Holocaust survivor speaks at Laurier


(Photo by Cristina Rucchetta)

Last Thursday, as part of Holocaust Education week, Holocaust survivor Miriam Frankel came to Wilfrid Laurier University to share her experience.

Frankel began by explaining to the audience why she felt it was important to share her story despite how painful and difficult it was to speak of.

As a survivor she not only felt obligated to tell her story because of Holocaust denial, but also because she is one of the few survivors left.

“Hearing a story from a survivor, you’ll hear it in a different way,” she explained.

As conditions in Europe started to deteriorate during the Second World War, Frankel and her family were forced out of Italy back to Czechoslovakia, which was occupied by Hungary at the time.

“We underwent terrible taunting and bullying by other kids . . . our life was made just miserable,” Frankel said to the audience with regards to living in Czechoslovakia.
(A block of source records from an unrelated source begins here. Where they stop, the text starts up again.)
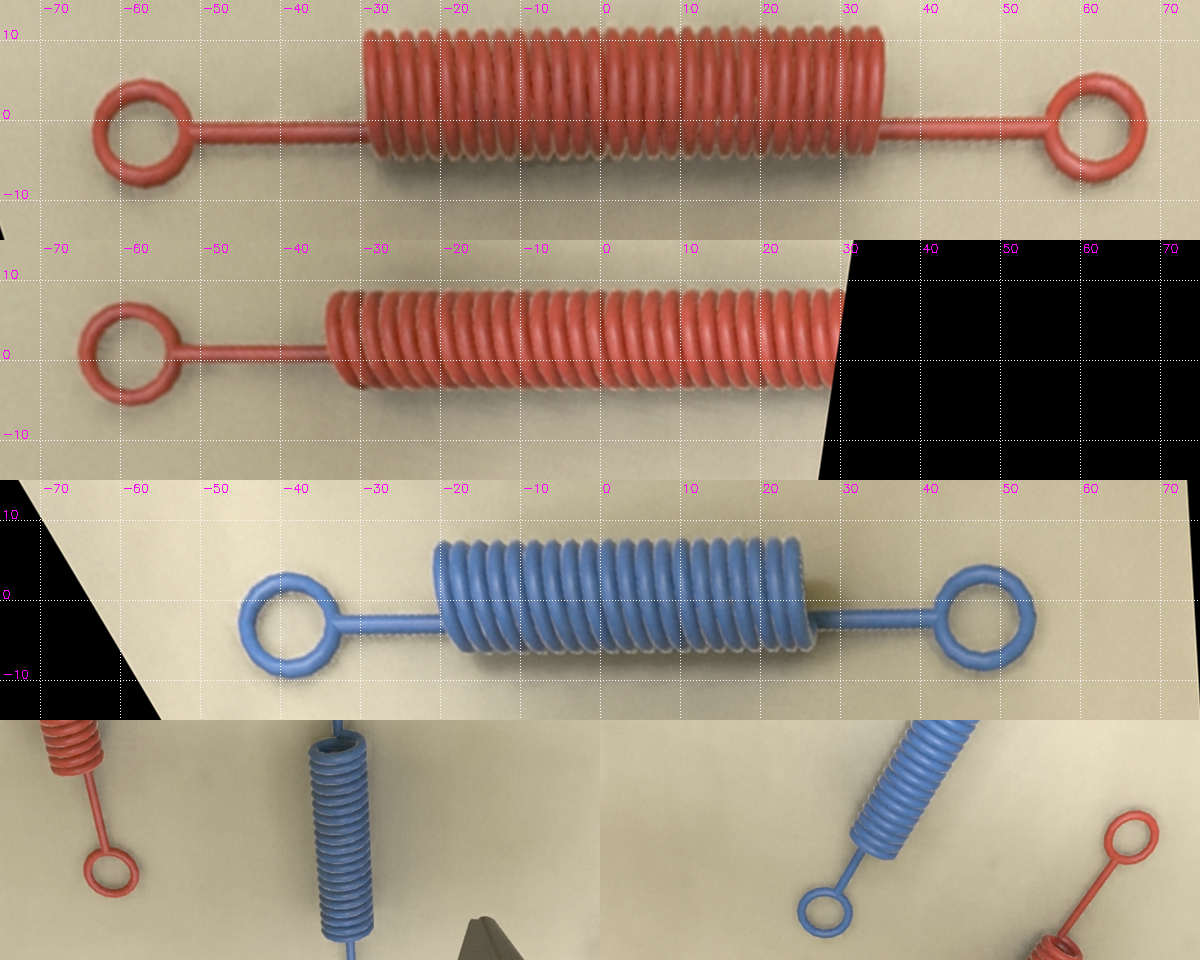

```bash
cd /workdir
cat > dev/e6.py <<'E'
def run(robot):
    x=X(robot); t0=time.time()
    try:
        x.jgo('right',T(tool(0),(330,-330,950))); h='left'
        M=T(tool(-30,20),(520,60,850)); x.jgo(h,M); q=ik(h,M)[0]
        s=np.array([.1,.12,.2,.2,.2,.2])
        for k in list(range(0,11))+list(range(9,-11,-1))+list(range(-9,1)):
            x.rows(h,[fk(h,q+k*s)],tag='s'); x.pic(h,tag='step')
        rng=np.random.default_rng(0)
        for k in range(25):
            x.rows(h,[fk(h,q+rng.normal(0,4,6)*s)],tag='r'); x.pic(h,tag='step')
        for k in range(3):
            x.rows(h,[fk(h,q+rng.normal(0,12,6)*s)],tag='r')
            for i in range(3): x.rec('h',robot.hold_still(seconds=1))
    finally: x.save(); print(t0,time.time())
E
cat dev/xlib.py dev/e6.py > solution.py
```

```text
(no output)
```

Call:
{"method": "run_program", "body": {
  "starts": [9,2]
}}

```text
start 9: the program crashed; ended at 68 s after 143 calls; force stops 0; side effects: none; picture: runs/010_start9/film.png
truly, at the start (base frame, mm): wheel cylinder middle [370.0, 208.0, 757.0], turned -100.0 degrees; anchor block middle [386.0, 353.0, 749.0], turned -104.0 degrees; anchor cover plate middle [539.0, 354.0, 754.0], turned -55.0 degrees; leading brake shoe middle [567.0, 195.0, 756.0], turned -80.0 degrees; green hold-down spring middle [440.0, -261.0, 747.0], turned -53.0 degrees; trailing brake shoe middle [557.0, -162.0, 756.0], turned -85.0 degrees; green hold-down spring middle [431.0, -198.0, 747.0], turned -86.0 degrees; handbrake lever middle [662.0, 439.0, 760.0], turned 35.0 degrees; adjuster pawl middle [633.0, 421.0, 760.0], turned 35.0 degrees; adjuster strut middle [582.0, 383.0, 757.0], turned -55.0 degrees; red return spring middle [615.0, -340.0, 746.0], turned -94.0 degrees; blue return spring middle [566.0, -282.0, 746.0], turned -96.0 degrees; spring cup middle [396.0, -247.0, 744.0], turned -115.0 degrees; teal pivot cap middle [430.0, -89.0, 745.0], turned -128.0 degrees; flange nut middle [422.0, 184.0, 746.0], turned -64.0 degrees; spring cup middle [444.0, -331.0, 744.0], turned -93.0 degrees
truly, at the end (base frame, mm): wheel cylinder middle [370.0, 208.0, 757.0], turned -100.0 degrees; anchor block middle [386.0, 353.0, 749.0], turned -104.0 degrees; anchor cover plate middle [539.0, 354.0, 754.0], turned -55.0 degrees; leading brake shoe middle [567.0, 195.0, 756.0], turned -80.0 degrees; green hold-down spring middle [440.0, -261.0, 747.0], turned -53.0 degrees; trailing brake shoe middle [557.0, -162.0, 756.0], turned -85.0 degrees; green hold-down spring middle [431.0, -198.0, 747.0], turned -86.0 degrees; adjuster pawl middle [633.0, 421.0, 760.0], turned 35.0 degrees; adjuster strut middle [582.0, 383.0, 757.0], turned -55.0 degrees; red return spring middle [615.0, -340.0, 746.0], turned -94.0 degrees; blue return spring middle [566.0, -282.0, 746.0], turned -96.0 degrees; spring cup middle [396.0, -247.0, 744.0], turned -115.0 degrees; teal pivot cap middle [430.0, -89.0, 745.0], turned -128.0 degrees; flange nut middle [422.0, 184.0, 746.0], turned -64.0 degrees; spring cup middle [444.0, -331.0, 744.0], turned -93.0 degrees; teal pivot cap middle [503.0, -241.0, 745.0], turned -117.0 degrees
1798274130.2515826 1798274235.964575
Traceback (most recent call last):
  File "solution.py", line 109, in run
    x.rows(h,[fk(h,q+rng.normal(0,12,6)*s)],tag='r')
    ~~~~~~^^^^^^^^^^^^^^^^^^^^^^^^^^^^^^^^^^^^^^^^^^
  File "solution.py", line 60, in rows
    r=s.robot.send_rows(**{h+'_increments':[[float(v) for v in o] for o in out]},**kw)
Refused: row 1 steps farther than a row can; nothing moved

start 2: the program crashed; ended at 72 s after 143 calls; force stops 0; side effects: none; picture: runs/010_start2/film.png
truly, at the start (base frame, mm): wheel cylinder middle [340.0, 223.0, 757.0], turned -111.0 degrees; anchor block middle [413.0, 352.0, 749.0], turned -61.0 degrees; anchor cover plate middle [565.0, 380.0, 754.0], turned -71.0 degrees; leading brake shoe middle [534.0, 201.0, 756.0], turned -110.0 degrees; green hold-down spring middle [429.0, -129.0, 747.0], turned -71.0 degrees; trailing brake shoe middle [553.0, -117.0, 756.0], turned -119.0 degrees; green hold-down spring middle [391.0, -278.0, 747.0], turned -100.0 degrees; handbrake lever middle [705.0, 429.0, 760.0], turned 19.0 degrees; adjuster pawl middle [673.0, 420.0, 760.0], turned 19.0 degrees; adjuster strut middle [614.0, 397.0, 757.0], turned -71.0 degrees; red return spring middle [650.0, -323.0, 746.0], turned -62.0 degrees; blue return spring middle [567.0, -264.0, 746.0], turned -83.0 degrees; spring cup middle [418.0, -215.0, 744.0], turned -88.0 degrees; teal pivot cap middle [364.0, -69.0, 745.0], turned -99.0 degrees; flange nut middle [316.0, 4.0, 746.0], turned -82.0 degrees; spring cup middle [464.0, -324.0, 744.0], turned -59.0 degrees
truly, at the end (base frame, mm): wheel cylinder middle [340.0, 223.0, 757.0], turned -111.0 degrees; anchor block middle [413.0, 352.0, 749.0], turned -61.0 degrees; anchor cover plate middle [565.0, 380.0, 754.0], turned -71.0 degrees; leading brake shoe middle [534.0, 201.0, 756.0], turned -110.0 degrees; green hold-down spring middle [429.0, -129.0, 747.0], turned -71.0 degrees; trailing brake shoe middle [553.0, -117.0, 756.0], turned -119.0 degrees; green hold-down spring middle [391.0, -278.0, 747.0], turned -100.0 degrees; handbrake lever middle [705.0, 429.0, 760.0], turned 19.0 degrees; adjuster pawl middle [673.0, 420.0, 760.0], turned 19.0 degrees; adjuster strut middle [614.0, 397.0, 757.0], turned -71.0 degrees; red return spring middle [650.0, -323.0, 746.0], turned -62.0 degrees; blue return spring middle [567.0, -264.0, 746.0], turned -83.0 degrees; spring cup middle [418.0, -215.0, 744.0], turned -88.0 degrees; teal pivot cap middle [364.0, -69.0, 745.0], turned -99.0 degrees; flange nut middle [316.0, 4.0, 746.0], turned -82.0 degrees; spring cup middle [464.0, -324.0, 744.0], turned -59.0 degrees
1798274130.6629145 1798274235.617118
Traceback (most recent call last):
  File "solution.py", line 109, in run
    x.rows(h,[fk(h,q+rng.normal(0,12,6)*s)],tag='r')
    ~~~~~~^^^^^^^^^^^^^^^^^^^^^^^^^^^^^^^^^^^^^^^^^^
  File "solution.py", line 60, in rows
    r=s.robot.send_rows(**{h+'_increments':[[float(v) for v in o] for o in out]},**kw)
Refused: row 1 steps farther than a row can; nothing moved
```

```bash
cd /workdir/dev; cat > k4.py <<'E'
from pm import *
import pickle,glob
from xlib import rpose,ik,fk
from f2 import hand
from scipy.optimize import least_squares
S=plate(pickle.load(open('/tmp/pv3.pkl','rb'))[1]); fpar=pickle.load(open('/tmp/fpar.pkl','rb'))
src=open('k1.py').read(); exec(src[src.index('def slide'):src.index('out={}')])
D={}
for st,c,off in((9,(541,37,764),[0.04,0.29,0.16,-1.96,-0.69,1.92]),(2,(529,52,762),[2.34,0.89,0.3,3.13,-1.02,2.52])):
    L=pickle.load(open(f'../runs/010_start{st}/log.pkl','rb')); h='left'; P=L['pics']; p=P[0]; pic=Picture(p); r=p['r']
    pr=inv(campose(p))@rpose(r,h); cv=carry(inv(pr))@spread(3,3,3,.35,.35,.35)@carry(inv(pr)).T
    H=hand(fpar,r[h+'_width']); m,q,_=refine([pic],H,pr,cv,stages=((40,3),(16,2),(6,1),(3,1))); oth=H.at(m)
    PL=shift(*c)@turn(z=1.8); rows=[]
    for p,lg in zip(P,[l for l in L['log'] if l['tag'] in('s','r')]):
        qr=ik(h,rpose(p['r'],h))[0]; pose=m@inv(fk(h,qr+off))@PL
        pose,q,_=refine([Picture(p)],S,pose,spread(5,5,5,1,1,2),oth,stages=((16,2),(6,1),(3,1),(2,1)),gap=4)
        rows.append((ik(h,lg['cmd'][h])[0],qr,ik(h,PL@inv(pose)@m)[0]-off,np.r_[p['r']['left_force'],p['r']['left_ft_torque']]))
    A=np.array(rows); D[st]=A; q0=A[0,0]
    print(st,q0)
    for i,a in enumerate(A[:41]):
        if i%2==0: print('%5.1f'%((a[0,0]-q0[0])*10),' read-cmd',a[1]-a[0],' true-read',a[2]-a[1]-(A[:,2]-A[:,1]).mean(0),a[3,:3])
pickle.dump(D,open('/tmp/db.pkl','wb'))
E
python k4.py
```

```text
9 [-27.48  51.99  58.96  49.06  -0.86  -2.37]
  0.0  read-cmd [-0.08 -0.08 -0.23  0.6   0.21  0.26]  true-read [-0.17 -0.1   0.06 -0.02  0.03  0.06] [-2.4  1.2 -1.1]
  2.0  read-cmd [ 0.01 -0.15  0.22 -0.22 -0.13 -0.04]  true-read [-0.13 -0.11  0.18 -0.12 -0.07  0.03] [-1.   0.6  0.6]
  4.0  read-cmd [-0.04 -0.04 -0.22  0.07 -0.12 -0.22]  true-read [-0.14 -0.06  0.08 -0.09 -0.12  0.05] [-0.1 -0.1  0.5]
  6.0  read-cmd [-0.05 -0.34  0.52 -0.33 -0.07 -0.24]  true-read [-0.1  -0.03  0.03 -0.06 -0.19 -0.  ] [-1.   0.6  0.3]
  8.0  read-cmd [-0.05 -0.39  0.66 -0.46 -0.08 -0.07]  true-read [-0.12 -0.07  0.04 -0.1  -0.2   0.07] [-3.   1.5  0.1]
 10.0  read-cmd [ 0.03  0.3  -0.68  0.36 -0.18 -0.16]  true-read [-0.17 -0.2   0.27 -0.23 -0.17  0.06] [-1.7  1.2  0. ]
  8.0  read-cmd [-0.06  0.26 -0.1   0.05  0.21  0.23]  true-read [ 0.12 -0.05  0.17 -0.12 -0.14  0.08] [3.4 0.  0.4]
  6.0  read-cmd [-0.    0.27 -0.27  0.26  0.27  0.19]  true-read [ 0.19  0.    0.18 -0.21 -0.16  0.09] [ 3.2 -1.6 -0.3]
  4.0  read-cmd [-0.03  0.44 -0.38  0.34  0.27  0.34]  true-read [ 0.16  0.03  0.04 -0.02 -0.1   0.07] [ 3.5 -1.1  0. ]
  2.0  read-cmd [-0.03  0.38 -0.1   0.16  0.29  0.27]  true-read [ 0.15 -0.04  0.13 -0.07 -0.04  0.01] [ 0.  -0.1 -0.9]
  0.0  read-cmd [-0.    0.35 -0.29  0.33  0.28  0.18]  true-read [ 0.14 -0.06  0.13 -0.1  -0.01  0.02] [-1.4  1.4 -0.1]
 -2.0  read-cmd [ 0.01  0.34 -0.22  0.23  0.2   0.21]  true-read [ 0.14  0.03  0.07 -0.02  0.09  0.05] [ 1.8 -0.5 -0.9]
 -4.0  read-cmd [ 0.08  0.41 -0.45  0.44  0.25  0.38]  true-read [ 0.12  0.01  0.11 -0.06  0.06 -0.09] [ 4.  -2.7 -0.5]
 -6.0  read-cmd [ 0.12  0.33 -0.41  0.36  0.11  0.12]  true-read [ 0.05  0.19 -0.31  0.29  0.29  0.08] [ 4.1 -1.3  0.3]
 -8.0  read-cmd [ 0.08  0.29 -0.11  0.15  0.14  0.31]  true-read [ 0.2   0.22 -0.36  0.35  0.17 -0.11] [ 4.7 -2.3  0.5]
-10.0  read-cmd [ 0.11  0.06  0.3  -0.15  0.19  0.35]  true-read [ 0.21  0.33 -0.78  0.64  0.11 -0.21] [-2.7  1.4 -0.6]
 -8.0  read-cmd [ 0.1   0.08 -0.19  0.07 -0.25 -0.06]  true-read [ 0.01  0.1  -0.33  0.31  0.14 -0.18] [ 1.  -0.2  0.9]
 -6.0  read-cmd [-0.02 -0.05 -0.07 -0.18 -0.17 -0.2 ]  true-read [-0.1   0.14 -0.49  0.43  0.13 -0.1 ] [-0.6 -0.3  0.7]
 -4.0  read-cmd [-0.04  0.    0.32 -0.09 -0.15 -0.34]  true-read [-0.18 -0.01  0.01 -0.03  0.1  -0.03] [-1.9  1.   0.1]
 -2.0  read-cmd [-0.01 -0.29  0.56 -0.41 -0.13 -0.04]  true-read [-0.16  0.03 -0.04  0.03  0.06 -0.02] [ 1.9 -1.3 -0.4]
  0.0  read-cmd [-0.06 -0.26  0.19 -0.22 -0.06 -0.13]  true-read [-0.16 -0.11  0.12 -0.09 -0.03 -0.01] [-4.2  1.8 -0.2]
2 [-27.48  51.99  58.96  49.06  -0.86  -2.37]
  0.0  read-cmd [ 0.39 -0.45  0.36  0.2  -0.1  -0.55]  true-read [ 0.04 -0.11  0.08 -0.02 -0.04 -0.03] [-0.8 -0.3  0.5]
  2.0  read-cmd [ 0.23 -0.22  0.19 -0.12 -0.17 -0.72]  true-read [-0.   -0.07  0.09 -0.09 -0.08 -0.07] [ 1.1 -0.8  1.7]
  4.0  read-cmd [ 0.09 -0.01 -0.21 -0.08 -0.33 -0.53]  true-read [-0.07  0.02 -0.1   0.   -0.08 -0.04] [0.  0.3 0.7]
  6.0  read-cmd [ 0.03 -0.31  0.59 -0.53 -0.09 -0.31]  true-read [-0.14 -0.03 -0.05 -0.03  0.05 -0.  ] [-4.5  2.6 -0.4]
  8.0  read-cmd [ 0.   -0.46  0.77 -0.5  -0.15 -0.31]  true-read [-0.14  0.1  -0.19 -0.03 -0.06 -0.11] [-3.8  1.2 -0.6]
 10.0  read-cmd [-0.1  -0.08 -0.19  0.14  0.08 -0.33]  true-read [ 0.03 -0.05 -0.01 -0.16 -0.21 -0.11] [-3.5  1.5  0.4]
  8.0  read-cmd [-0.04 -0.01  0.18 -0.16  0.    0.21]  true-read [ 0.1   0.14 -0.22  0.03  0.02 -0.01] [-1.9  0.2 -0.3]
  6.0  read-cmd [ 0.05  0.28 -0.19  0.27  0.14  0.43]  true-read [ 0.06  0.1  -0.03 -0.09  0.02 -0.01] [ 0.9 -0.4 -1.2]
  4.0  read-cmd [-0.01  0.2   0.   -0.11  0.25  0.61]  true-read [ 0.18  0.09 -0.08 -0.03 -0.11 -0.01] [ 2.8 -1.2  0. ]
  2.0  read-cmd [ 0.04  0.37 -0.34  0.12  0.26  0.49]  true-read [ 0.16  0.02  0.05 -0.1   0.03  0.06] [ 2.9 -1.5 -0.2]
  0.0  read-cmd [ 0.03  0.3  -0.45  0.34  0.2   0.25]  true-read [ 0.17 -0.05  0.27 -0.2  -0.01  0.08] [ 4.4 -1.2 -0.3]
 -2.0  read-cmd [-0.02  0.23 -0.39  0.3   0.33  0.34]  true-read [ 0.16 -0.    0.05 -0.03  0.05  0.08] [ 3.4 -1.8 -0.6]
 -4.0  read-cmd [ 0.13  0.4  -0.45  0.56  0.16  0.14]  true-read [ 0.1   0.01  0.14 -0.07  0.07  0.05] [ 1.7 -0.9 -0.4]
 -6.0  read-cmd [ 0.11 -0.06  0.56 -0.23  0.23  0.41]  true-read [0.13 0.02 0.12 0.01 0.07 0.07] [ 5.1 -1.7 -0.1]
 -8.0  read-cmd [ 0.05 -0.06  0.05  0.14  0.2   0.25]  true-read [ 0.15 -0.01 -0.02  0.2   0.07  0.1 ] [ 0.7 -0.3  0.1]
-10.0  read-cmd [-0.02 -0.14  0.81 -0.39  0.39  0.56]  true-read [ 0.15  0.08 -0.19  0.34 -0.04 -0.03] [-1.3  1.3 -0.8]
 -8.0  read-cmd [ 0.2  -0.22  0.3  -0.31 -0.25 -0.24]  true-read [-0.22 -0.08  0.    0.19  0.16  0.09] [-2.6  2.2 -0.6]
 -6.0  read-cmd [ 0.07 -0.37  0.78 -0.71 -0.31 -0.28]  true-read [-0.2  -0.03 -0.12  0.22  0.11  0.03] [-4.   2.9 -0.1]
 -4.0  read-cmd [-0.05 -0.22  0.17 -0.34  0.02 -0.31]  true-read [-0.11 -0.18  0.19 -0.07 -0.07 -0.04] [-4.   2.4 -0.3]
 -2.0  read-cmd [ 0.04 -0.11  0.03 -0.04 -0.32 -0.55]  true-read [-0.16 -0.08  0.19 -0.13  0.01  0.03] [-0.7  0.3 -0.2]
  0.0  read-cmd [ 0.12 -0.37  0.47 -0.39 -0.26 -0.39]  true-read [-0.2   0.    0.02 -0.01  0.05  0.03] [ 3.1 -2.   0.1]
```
“Every morning I would beg not to go to school, this went on for about four years.”

Eventually her family was forced to a ghetto, and later deported to an unknown destination.

“I remember knowing the meaning of this and saying, ‘Papa, these men, they want to kill us, they’re going to kill us.’ I couldn’t get rid of that horrible foreboding feeling,” Frankel reminisced.

The final stop the train made was at Auschwitz, which was the last time Frankel ever saw her mother or sisters.

The horrors that Frankel described created a silenced and shaken audience.

Her descriptions of the brutality and sadness of her times at Auschwitz were alarming, but what was truly incredible was Frankel’s bravery and strength, which led to her survival.

“It was sheer hell that you cannot even begin to imagine; at night you could hear screaming of young women giving birth, you could hear the dying, it was horrendous,” Frankel described.

“It was like I was living in a nightmare.”

Despite extreme security in the camps, after hearing her father might be nearby, Frankel contacted him. Frankel’s father passed on inspiring advice, which gave Frankel strength.

“Remember that no matter what they do to you here, they cannot degrade you so long as you know who you are and where you come from,” her father had told her.

Remembering to have faith and do her prayers helped Frankel through the most challenging of times and eventually she was moved from Auschwitz to a munitions camp that produced land mines.

After the war, survivors such as Frankel were overwhelmed with emotions.

“At first it was amazing, but that was when the real fear comes in, real problems and the anxiety,” said Frankel. “Do I have to go back home? Do I have a family? That was the most horrible time for me.”

Frankel discussed the hardships following the war and how she lived in utter denial.

It took her two years to come to terms with the loss of her parents, siblings, grandparents and all together over fifty family members.

“I’m very grateful that Canada gave me a home and to so many other immigrants,” expressed Frankel.

“We appreciate it and [have] become very contributing and good citizens of Canada.”

Frankel concluded by saying she feels it is important to discuss the past and share these stories.

When asked about her overall message she replied, “you can’t imagine what war does to people, to families and to countries, and that is my message.”